Digital Story Title:

“Northern Virginia: A History of Changes by Those Who Call It Home”

Brief description:

Northern Virginia has grown and changed tremendously in the past 50 years.  The region morphed from being just a rural suburb of Washington DC into a dense and economically independent region in a relatively short amount of time.  This project explores the changes that have occurred, including population growth, transportation, and economic changes, through the words of long-time residents.  These residents have witnessed first-hand the dramatic changes that have taken place, and through their words this project demonstrates the recent history of change that defines today’s Northern Virginia.

Main goal(s):

Having just moved to the Northern Virginia area in September, I was instantly struck by the density of the region.  Looking into this defining factor of the area, I found that this population growth had really only occurred in the past 50 years or so.  Once just a suburb of Washington DC area, Northern Virginia now holds its own in terms of population, economics, and character.  I wanted to explore the reasons behind the change by finding long-term residents that could give me first-hand accounts of the changes that they experienced.

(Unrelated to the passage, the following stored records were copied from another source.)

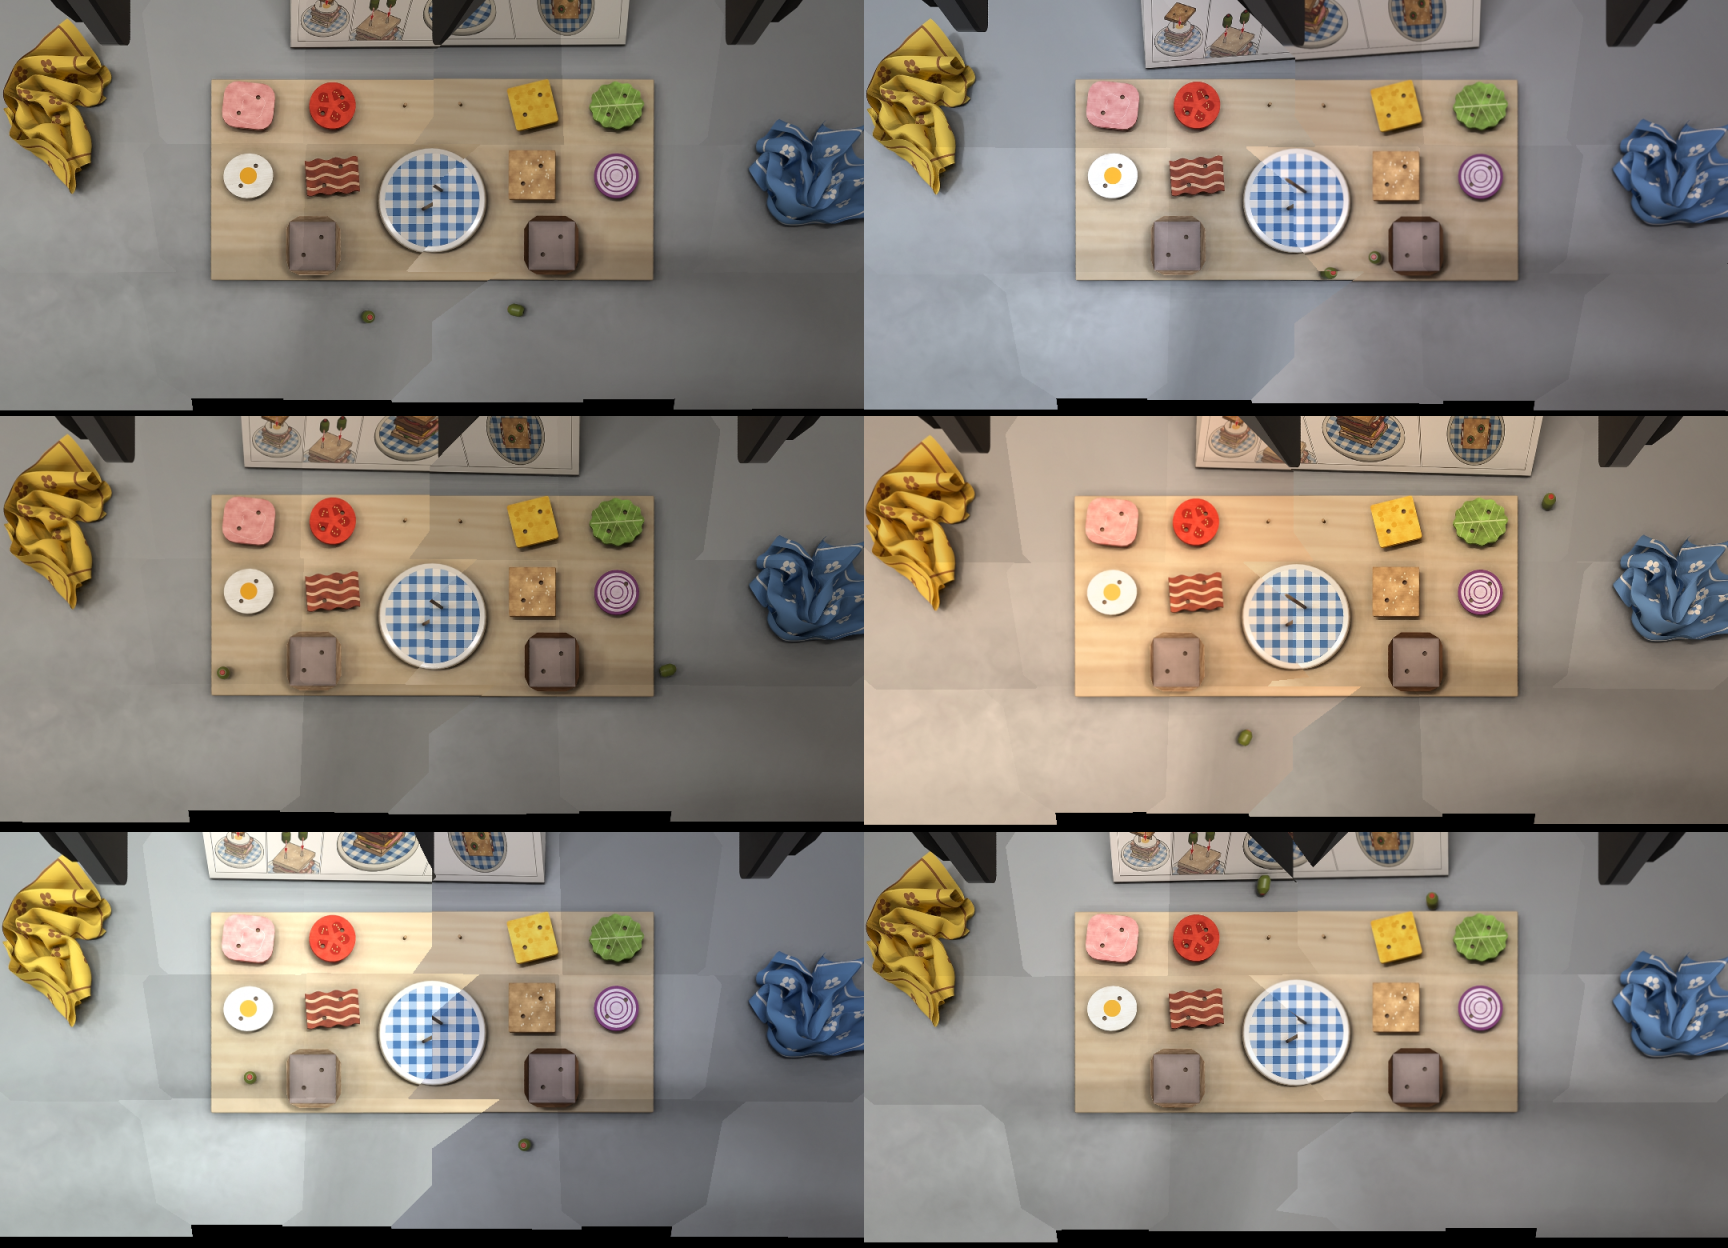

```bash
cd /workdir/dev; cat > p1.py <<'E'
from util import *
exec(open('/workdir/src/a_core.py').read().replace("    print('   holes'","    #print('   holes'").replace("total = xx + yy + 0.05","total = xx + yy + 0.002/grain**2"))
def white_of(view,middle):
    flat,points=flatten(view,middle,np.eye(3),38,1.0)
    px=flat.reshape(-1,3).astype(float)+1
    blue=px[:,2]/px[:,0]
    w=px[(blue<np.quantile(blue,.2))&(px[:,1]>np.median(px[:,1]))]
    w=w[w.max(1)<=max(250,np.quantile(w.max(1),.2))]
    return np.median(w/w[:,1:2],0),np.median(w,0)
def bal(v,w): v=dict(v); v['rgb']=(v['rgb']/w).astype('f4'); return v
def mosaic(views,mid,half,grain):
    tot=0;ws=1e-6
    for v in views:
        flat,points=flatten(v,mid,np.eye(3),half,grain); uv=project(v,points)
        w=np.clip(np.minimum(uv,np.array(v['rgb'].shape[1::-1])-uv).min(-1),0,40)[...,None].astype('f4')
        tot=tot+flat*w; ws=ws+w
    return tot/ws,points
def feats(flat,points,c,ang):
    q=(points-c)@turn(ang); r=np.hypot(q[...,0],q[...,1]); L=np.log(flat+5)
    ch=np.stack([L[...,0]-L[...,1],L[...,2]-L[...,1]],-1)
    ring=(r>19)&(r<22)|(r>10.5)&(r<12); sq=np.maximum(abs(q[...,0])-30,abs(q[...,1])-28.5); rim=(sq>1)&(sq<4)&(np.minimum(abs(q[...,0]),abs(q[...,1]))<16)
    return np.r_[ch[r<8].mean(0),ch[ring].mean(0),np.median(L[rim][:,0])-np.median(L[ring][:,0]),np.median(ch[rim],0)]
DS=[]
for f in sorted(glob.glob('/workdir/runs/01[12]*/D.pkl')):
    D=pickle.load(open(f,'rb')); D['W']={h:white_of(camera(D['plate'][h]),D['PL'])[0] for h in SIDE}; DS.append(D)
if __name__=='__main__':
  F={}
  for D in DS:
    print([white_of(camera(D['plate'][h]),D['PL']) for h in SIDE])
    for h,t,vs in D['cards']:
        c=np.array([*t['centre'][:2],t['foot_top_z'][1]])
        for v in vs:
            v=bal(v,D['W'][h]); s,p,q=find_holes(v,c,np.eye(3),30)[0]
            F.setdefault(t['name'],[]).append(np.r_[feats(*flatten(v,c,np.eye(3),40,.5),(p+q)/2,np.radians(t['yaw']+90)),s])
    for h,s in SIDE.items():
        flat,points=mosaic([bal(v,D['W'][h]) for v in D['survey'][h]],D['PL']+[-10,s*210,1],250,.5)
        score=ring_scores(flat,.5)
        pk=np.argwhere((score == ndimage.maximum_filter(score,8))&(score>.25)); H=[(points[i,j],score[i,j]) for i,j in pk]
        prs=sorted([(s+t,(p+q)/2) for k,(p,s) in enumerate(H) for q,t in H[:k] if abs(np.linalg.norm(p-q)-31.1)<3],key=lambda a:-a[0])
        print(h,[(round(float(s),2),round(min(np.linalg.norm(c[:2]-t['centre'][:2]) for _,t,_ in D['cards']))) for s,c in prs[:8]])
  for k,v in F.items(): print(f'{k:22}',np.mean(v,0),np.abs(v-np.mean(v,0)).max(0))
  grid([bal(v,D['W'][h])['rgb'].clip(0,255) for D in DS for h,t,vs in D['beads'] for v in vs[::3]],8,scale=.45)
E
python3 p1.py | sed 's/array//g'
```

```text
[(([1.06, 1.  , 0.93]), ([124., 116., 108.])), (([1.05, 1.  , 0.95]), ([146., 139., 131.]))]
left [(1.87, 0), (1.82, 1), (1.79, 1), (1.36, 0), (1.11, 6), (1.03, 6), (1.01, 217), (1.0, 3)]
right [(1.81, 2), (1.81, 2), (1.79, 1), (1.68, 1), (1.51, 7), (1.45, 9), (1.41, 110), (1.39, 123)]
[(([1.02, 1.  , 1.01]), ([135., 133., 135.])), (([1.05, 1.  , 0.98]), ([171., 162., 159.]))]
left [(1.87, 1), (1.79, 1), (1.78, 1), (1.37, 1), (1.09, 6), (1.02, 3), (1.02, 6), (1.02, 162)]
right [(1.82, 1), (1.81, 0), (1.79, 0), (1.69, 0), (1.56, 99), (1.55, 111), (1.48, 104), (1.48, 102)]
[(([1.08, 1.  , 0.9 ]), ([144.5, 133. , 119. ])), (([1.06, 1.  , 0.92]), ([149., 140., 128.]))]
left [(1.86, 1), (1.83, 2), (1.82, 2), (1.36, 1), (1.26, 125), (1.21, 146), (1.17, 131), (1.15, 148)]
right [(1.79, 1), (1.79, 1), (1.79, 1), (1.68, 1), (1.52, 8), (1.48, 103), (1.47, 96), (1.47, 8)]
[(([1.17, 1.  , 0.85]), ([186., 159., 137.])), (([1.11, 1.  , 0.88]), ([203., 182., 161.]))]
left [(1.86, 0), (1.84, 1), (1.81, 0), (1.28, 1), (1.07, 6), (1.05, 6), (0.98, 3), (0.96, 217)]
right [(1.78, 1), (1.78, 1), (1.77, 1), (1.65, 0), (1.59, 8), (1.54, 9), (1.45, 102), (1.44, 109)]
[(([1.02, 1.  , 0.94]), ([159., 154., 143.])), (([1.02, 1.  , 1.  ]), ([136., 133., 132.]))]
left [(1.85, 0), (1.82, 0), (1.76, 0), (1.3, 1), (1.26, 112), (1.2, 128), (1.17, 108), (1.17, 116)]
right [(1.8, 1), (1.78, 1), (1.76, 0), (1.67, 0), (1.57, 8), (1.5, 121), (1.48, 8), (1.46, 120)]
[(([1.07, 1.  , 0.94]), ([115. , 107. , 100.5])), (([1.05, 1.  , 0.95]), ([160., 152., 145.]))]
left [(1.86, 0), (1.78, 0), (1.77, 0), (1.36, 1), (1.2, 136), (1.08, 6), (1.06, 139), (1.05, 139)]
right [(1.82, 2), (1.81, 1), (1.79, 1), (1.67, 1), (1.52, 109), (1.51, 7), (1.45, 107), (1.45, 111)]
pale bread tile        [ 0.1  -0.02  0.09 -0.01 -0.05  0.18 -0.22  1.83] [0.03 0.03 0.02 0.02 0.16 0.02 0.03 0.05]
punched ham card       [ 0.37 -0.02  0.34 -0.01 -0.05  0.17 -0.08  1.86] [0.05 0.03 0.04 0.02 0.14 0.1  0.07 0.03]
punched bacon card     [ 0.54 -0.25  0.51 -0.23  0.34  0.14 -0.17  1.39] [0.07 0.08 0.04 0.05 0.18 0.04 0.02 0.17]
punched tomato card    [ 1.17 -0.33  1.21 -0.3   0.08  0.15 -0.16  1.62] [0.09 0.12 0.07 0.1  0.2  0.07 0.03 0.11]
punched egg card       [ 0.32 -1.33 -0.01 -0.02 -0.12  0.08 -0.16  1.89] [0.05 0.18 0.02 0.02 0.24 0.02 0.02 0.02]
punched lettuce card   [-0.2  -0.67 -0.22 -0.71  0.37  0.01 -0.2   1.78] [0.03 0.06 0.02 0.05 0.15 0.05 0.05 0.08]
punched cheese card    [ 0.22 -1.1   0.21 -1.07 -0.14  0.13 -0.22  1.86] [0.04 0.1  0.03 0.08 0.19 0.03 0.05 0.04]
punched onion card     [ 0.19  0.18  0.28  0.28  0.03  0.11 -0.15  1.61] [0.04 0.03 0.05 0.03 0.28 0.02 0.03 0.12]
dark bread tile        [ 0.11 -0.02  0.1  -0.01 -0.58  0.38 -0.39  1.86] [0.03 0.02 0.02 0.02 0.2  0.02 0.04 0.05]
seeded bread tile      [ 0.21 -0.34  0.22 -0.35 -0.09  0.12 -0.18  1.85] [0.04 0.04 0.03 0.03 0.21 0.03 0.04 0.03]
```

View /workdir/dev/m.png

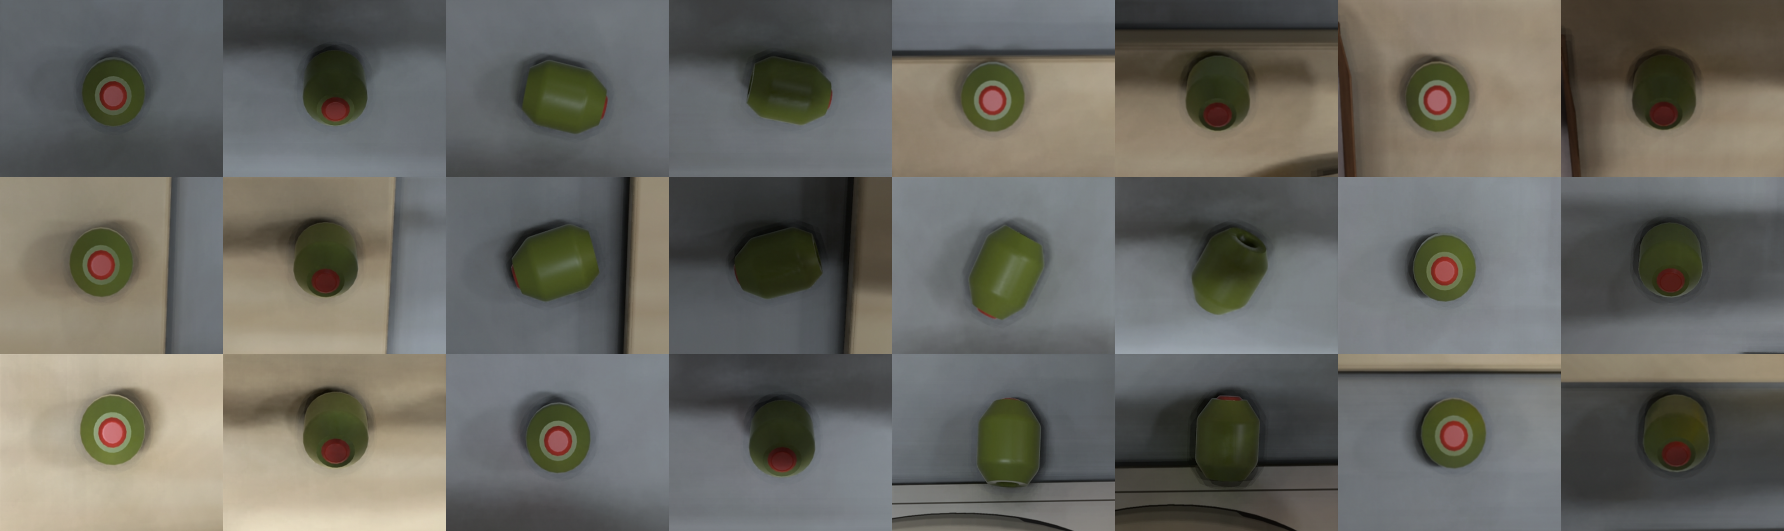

As an “outsider” to the region, I wanted to avoid telling this story through my own perceptions of the region.  Therefore, my project is narrated entirely by long-time residents, whose experiences with the region are far more compelling than my own.  I want this story to resonate with the people that have lived through the changes, but also with shorter-term residents who found Northern Virginia to be a desirable place to live.

In addition to presenting a historical change, I also want to be able to show how “normal” people can be invaluable resources in presenting public history by compiling a digital story that is almost entirely oral history based.  So often we look to the so-called experts as our authority on history, but I find that in the case of something like regional growth the actual residents living through the changes can actually tell us more.

Who is your intended audience?

People interested in local history; meant to present oral history for popular use of local history.